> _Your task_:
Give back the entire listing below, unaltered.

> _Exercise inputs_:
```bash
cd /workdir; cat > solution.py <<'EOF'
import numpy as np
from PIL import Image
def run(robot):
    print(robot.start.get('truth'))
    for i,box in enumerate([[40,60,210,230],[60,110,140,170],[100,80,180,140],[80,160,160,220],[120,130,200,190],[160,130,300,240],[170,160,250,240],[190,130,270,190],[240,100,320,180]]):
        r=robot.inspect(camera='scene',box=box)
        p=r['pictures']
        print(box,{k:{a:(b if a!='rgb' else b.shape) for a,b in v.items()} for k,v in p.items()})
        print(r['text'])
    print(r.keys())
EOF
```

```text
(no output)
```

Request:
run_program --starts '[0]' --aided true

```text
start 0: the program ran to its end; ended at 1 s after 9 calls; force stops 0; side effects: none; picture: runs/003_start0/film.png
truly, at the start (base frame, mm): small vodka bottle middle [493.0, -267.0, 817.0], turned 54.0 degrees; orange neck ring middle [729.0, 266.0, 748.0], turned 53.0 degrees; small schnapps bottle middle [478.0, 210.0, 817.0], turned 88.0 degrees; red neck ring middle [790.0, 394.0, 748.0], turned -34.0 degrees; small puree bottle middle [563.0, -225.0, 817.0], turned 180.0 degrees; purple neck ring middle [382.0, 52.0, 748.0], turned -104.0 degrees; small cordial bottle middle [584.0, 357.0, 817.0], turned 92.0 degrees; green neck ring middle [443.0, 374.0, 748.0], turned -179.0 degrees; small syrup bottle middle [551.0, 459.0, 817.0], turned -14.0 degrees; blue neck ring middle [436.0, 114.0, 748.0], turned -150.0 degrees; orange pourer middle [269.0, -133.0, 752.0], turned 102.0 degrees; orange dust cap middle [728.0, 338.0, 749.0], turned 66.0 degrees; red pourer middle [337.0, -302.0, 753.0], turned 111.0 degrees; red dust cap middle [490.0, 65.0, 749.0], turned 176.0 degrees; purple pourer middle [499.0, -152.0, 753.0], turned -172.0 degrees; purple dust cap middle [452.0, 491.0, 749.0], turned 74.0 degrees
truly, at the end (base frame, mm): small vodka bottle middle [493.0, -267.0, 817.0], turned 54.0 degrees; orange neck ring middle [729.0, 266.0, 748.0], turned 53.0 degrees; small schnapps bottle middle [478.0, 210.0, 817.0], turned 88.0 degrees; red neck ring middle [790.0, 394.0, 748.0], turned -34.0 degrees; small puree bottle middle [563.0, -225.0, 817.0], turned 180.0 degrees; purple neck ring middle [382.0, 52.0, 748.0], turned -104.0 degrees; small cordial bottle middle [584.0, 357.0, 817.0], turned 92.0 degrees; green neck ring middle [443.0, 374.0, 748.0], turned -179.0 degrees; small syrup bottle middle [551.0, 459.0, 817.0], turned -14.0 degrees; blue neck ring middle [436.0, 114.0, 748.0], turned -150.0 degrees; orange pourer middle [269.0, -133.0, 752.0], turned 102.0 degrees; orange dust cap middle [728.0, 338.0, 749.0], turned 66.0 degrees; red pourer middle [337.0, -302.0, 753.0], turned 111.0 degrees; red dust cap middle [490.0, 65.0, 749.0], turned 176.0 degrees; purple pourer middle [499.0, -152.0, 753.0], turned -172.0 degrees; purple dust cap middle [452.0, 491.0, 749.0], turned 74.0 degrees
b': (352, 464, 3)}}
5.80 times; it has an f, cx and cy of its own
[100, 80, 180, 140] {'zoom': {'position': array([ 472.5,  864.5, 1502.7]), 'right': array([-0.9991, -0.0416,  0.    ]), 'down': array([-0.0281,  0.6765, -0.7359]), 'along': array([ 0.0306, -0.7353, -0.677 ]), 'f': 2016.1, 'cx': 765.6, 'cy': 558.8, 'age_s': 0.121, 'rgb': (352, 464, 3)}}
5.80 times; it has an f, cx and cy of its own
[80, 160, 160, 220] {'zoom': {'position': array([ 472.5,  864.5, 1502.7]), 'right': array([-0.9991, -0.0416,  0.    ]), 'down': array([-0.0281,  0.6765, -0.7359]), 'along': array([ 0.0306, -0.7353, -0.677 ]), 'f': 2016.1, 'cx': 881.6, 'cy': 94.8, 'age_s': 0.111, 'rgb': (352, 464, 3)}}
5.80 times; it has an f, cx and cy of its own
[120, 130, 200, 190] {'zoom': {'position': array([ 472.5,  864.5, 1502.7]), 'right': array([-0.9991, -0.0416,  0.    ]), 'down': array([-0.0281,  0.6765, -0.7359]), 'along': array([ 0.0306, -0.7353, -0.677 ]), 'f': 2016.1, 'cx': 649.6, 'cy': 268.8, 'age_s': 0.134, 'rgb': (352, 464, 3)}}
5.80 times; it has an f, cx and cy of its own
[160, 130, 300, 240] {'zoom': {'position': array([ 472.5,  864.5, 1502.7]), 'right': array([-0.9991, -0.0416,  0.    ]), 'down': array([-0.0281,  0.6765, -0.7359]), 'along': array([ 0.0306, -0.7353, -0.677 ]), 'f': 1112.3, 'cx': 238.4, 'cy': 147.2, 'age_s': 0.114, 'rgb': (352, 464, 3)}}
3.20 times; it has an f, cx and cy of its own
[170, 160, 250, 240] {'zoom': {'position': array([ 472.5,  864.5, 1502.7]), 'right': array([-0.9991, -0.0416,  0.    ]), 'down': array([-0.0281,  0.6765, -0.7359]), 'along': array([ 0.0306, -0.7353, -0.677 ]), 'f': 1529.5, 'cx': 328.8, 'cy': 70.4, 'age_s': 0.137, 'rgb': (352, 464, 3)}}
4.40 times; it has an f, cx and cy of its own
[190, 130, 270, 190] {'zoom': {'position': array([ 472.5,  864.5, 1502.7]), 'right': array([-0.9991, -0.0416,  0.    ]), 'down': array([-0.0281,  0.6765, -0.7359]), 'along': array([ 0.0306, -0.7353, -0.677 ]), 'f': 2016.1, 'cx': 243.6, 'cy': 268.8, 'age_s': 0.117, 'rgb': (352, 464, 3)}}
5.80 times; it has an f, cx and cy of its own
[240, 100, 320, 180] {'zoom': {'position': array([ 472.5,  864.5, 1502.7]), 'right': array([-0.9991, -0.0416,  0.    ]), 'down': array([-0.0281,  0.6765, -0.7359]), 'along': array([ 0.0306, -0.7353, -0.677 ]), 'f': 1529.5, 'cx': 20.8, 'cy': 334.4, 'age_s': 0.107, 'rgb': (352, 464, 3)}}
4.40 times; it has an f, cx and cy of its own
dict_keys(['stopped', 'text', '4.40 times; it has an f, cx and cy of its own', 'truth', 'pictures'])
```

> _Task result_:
```bash
cd /workdir; cat > solution.py <<'EOF'
import numpy as np
from PIL import Image
def run(robot):
    print(robot.start.get('truth'))
    for i,box in enumerate([[40,60,210,230],[60,110,140,170],[100,80,180,140],[80,160,160,220],[120,130,200,190],[160,130,300,240],[170,160,250,240],[190,130,270,190],[240,100,320,180]]):
        r=robot.inspect(camera='scene',box=box)
        p=r['pictures']
        print(box,{k:{a:(b if a!='rgb' else b.shape) for a,b in v.items()} for k,v in p.items()})
        print(r['text'])
    print(r.keys())
EOF
```

```text
(no output)
```

Request:
run_program --starts '[0]' --aided true

```text
start 0: the program ran to its end; ended at 1 s after 9 calls; force stops 0; side effects: none; picture: runs/003_start0/film.png
truly, at the start (base frame, mm): small vodka bottle middle [493.0, -267.0, 817.0], turned 54.0 degrees; orange neck ring middle [729.0, 266.0, 748.0], turned 53.0 degrees; small schnapps bottle middle [478.0, 210.0, 817.0], turned 88.0 degrees; red neck ring middle [790.0, 394.0, 748.0], turned -34.0 degrees; small puree bottle middle [563.0, -225.0, 817.0], turned 180.0 degrees; purple neck ring middle [382.0, 52.0, 748.0], turned -104.0 degrees; small cordial bottle middle [584.0, 357.0, 817.0], turned 92.0 degrees; green neck ring middle [443.0, 374.0, 748.0], turned -179.0 degrees; small syrup bottle middle [551.0, 459.0, 817.0], turned -14.0 degrees; blue neck ring middle [436.0, 114.0, 748.0], turned -150.0 degrees; orange pourer middle [269.0, -133.0, 752.0], turned 102.0 degrees; orange dust cap middle [728.0, 338.0, 749.0], turned 66.0 degrees; red pourer middle [337.0, -302.0, 753.0], turned 111.0 degrees; red dust cap middle [490.0, 65.0, 749.0], turned 176.0 degrees; purple pourer middle [499.0, -152.0, 753.0], turned -172.0 degrees; purple dust cap middle [452.0, 491.0, 749.0], turned 74.0 degrees
truly, at the end (base frame, mm): small vodka bottle middle [493.0, -267.0, 817.0], turned 54.0 degrees; orange neck ring middle [729.0, 266.0, 748.0], turned 53.0 degrees; small schnapps bottle middle [478.0, 210.0, 817.0], turned 88.0 degrees; red neck ring middle [790.0, 394.0, 748.0], turned -34.0 degrees; small puree bottle middle [563.0, -225.0, 817.0], turned 180.0 degrees; purple neck ring middle [382.0, 52.0, 748.0], turned -104.0 degrees; small cordial bottle middle [584.0, 357.0, 817.0], turned 92.0 degrees; green neck ring middle [443.0, 374.0, 748.0], turned -179.0 degrees; small syrup bottle middle [551.0, 459.0, 817.0], turned -14.0 degrees; blue neck ring middle [436.0, 114.0, 748.0], turned -150.0 degrees; orange pourer middle [269.0, -133.0, 752.0], turned 102.0 degrees; orange dust cap middle [728.0, 338.0, 749.0], turned 66.0 degrees; red pourer middle [337.0, -302.0, 753.0], turned 111.0 degrees; red dust cap middle [490.0, 65.0, 749.0], turned 176.0 degrees; purple pourer middle [499.0, -152.0, 753.0], turned -172.0 degrees; purple dust cap middle [452.0, 491.0, 749.0], turned 74.0 degrees
b': (352, 464, 3)}}
5.80 times; it has an f, cx and cy of its own
[100, 80, 180, 140] {'zoom': {'position': array([ 472.5,  864.5, 1502.7]), 'right': array([-0.9991, -0.0416,  0.    ]), 'down': array([-0.0281,  0.6765, -0.7359]), 'along': array([ 0.0306, -0.7353, -0.677 ]), 'f': 2016.1, 'cx': 765.6, 'cy': 558.8, 'age_s': 0.121, 'rgb': (352, 464, 3)}}
5.80 times; it has an f, cx and cy of its own
[80, 160, 160, 220] {'zoom': {'position': array([ 472.5,  864.5, 1502.7]), 'right': array([-0.9991, -0.0416,  0.    ]), 'down': array([-0.0281,  0.6765, -0.7359]), 'along': array([ 0.0306, -0.7353, -0.677 ]), 'f': 2016.1, 'cx': 881.6, 'cy': 94.8, 'age_s': 0.111, 'rgb': (352, 464, 3)}}
5.80 times; it has an f, cx and cy of its own
[120, 130, 200, 190] {'zoom': {'position': array([ 472.5,  864.5, 1502.7]), 'right': array([-0.9991, -0.0416,  0.    ]), 'down': array([-0.0281,  0.6765, -0.7359]), 'along': array([ 0.0306, -0.7353, -0.677 ]), 'f': 2016.1, 'cx': 649.6, 'cy': 268.8, 'age_s': 0.134, 'rgb': (352, 464, 3)}}
5.80 times; it has an f, cx and cy of its own
[160, 130, 300, 240] {'zoom': {'position': array([ 472.5,  864.5, 1502.7]), 'right': array([-0.9991, -0.0416,  0.    ]), 'down': array([-0.0281,  0.6765, -0.7359]), 'along': array([ 0.0306, -0.7353, -0.677 ]), 'f': 1112.3, 'cx': 238.4, 'cy': 147.2, 'age_s': 0.114, 'rgb': (352, 464, 3)}}
3.20 times; it has an f, cx and cy of its own
[170, 160, 250, 240] {'zoom': {'position': array([ 472.5,  864.5, 1502.7]), 'right': array([-0.9991, -0.0416,  0.    ]), 'down': array([-0.0281,  0.6765, -0.7359]), 'along': array([ 0.0306, -0.7353, -0.677 ]), 'f': 1529.5, 'cx': 328.8, 'cy': 70.4, 'age_s': 0.137, 'rgb': (352, 464, 3)}}
4.40 times; it has an f, cx and cy of its own
[190, 130, 270, 190] {'zoom': {'position': array([ 472.5,  864.5, 1502.7]), 'right': array([-0.9991, -0.0416,  0.    ]), 'down': array([-0.0281,  0.6765, -0.7359]), 'along': array([ 0.0306, -0.7353, -0.677 ]), 'f': 2016.1, 'cx': 243.6, 'cy': 268.8, 'age_s': 0.117, 'rgb': (352, 464, 3)}}
5.80 times; it has an f, cx and cy of its own
[240, 100, 320, 180] {'zoom': {'position': array([ 472.5,  864.5, 1502.7]), 'right': array([-0.9991, -0.0416,  0.    ]), 'down': array([-0.0281,  0.6765, -0.7359]), 'along': array([ 0.0306, -0.7353, -0.677 ]), 'f': 1529.5, 'cx': 20.8, 'cy': 334.4, 'age_s': 0.107, 'rgb': (352, 464, 3)}}
4.40 times; it has an f, cx and cy of its own
dict_keys(['stopped', 'text', '4.40 times; it has an f, cx and cy of its own', 'truth', 'pictures'])
```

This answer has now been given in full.